RICHARD
Richard la regardait. Toute en féminité, elle attirait
les regards masculins. Si autrefois, se promener au bras d’une jolie fleur le
flattait, il éprouvait une certaine gêne de paraître le vilain petit canard
auprès de cette délicate personne.
--Vous avez un
petit ami?
La question la surprit mais pas autant que lui d’avoir
osé la poser.
Avec un sourire adorable, sans un mot, elle ferma les
yeux et hocha la tête de droite à gauche.
--Vous n’avez
personne?
--Non! J’attends le
prince charmant, tout simplement! Répondit Marie
avec une pointe de malice.
--C’est très
étonnant. Les hommes sont aveugles ou
imbéciles.
--Qui sait, je suis
peut-être trop difficile.
--Être difficile,
ce n’est pas un défaut……. Je me suis rangé depuis si longtemps que je ne sais plus comment les jeunes réagissent
devant l’amour…………….
-- C’est toujours
la même rengaine. Hier comme aujourd’hui, l’amour est volatile. Si on n’y prend
pas garde, il s’en va sans qu’on s’en
rende compte. Alors, avec l’expérience, je préfère prendre mon temps.
-- Le temps passe
si vite, petite Marie!
Chaque fois qu’il se retrouvait seul, il ne pouvait détacher son esprit du regard azuré de Marie.
Il savait la blessure qui l’avait marquée si gravement. La force de l’amour qu’elle portait à son père
lui semblait comparable à la pureté de celui qu’il vouait à sa mère. A la
première confession, il avait compris son mal, blessure si profonde et si
difficile à cicatriser. En taisant ses
propres tourments, il avait écouté sa
peine. Mais il savait bien que la douleur est égoïste. Elle ne se partage pas.

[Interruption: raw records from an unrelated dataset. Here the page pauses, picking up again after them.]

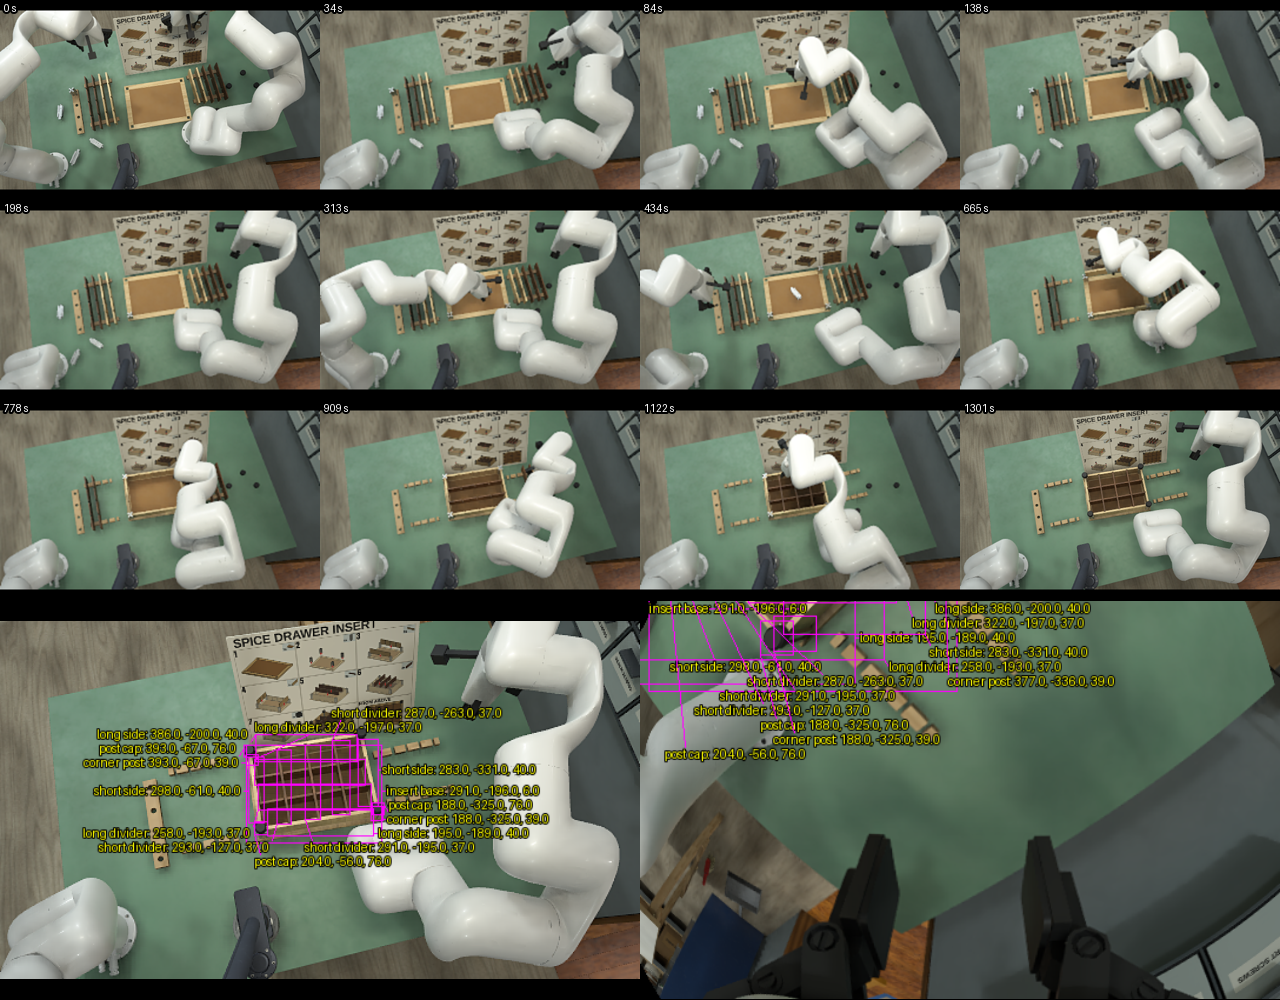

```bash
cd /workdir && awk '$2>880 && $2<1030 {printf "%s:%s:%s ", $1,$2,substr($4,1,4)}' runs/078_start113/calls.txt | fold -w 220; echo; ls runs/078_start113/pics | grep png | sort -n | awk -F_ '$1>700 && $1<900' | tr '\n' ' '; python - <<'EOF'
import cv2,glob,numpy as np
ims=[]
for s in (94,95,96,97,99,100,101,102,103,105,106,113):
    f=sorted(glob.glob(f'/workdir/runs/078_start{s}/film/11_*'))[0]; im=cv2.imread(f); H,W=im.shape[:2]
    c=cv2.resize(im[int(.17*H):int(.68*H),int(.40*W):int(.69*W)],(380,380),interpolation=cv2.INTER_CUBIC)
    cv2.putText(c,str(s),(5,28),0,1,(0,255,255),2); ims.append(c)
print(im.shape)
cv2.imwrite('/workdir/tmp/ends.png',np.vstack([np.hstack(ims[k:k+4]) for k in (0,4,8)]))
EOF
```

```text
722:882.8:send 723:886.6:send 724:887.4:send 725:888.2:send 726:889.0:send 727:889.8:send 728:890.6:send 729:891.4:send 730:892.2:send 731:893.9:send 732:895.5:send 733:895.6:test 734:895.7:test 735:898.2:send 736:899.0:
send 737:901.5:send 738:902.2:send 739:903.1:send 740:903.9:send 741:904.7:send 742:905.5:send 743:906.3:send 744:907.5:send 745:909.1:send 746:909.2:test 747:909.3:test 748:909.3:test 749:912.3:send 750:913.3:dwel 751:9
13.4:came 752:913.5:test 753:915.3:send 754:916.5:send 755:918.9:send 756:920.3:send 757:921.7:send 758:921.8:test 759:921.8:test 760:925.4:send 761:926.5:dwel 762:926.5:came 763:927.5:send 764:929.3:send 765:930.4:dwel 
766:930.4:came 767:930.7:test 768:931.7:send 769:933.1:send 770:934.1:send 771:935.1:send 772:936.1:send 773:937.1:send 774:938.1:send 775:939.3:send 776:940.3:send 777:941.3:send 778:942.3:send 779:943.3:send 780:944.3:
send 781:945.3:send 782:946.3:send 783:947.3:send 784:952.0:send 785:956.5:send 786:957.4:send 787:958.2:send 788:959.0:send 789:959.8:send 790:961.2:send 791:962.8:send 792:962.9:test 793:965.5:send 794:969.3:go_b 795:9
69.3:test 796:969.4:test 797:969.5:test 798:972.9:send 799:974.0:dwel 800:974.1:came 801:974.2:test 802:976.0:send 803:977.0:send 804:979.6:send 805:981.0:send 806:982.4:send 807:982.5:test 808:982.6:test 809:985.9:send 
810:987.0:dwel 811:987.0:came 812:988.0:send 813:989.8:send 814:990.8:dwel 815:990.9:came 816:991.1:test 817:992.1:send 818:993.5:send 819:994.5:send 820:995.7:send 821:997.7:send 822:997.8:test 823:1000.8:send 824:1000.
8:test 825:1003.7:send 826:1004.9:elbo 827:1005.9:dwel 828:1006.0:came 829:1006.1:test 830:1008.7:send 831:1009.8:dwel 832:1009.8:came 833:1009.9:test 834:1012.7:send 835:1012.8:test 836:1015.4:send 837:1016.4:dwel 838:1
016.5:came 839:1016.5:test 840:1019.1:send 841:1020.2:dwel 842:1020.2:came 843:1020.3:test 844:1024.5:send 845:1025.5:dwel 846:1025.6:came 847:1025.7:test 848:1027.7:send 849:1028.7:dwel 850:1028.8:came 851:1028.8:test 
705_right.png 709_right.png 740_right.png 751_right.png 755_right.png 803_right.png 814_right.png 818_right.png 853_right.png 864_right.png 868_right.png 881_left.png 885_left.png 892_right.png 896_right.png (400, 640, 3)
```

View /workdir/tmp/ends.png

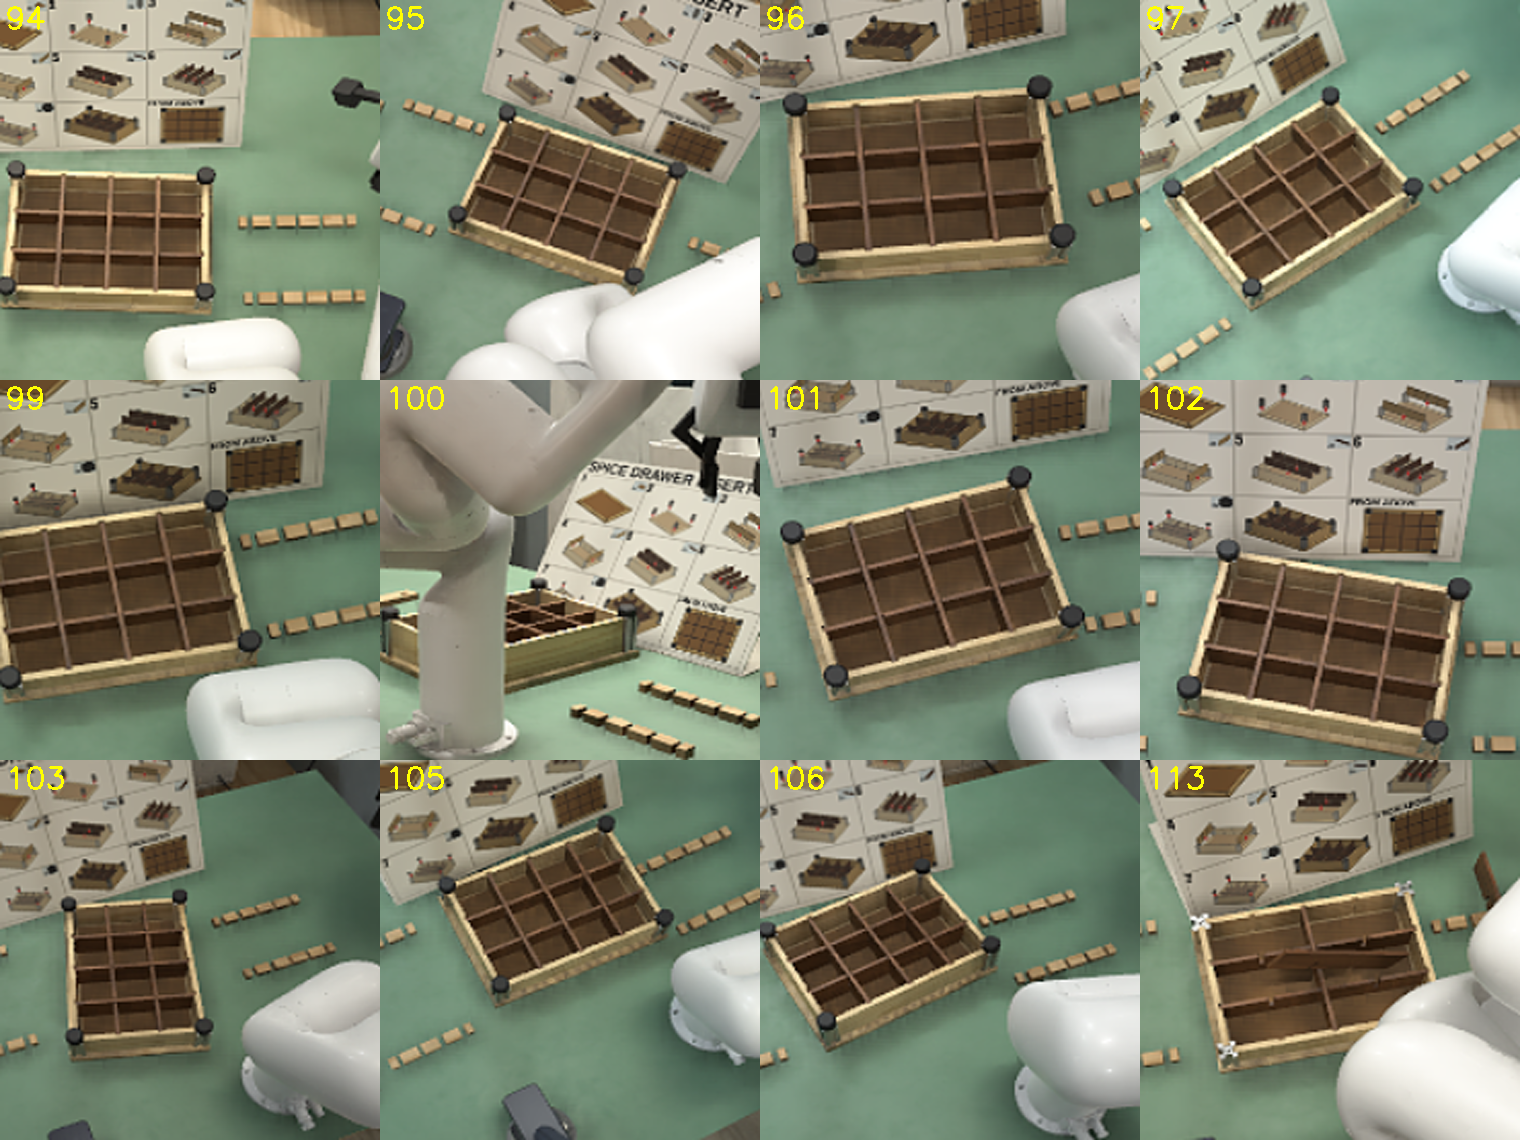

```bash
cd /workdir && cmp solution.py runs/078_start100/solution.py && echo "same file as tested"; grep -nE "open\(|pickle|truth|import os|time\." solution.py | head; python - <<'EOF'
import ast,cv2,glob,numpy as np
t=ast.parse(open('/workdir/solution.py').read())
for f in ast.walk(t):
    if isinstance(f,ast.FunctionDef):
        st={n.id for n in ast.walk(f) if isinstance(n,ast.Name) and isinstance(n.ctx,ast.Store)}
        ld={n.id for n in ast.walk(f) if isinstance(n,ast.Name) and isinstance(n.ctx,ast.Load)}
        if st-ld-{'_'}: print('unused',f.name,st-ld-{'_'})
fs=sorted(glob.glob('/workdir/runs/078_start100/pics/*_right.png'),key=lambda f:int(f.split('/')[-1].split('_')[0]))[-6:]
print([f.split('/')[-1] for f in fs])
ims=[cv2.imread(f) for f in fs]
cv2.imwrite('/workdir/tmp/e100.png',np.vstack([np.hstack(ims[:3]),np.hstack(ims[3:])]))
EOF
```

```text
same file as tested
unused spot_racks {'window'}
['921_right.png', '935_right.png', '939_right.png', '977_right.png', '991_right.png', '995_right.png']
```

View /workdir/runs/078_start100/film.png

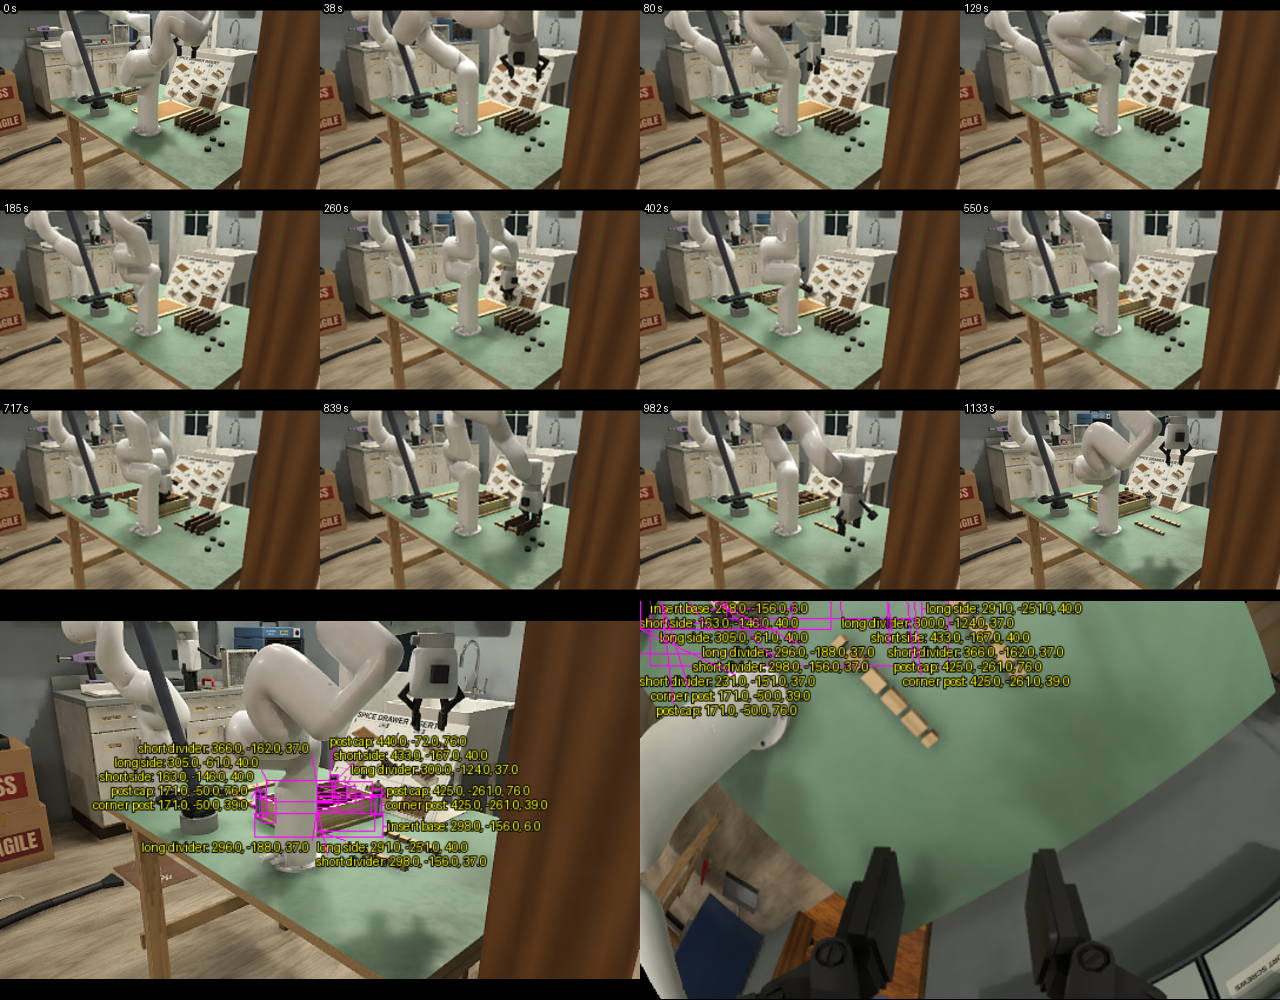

Ne se quantifie pas. Même pour celui qui sait regarder. Comment évaluer une
douleur? Il se souvenait des mères musulmanes qui s’arrachent le visage devant
la mort. Il se remémorait les mamans pieds
noirs dans leurs vêtements endeuillés. Ressentaient-elles la même douleur?
Bien sûr que oui!
L’image de Marie lui revenait tel un boomerang quand il
tentait de la chasser de son esprit.
Il est vrai que les raisons de s’épancher sur des moments
de grâce n’étaient pas légion. Mais chaque fois, la sagesse l’emportait. A quoi
bon rêver! Sa voie était toute tracée. Enfermé dans sa solitude, il devait
faire face. C’était cela ou le néant. Vivre au jour le jour. Ne pas se poser de
questions. Prendre la vie comme elle vient. L’insouciance pour seule complice.
Le dialogue avec lui-même pour se persuader que là était son salut. Mais
comment admettre l’inaction? Comment se résoudre à la léthargie de l’esprit? Le
combat que menait Richard était inégal
tant sa volonté de s’en sortir se heurtait à son handicap.
Avec qui partager ses heures, ses angoisses et sa
solitude? Avec qui rire et pleurer, aimer à en mourir? Impossible de ne plus
éprouver de sentiments, impossible de vivre comme un zombi, sans attache ni
espoir d’une vie meilleure!
Il lui semblait
bien illusoire de rester
spectateur de sa vie sans se
rebeller contre l'injustice, sans agir pour rendre ses journées supportables.
N'existait-il pas un ange qui saurait le
regarder avec les yeux de l'amour? Questions restées sans réponse mais qui le
torturaient bien souvent.
Lorsque ses pensées se parfumaient d'amertume, il savait
que les murs de sa prison restaient son
seul refuge. Alors, il rentrait chez
lui, allumait l'étrange lucarne de la solitude et attendait que revienne la
nuit. La lune annonçait l'heure de
fermer la porte au vent mauvais du monde
extérieur et seul, au milieu du
souvenir, il oubliait le temps présent pour un flash-back complice. Personne ne
remarquait, alors, qu’il était un handicapé. Il était enfin l’égal des hommes.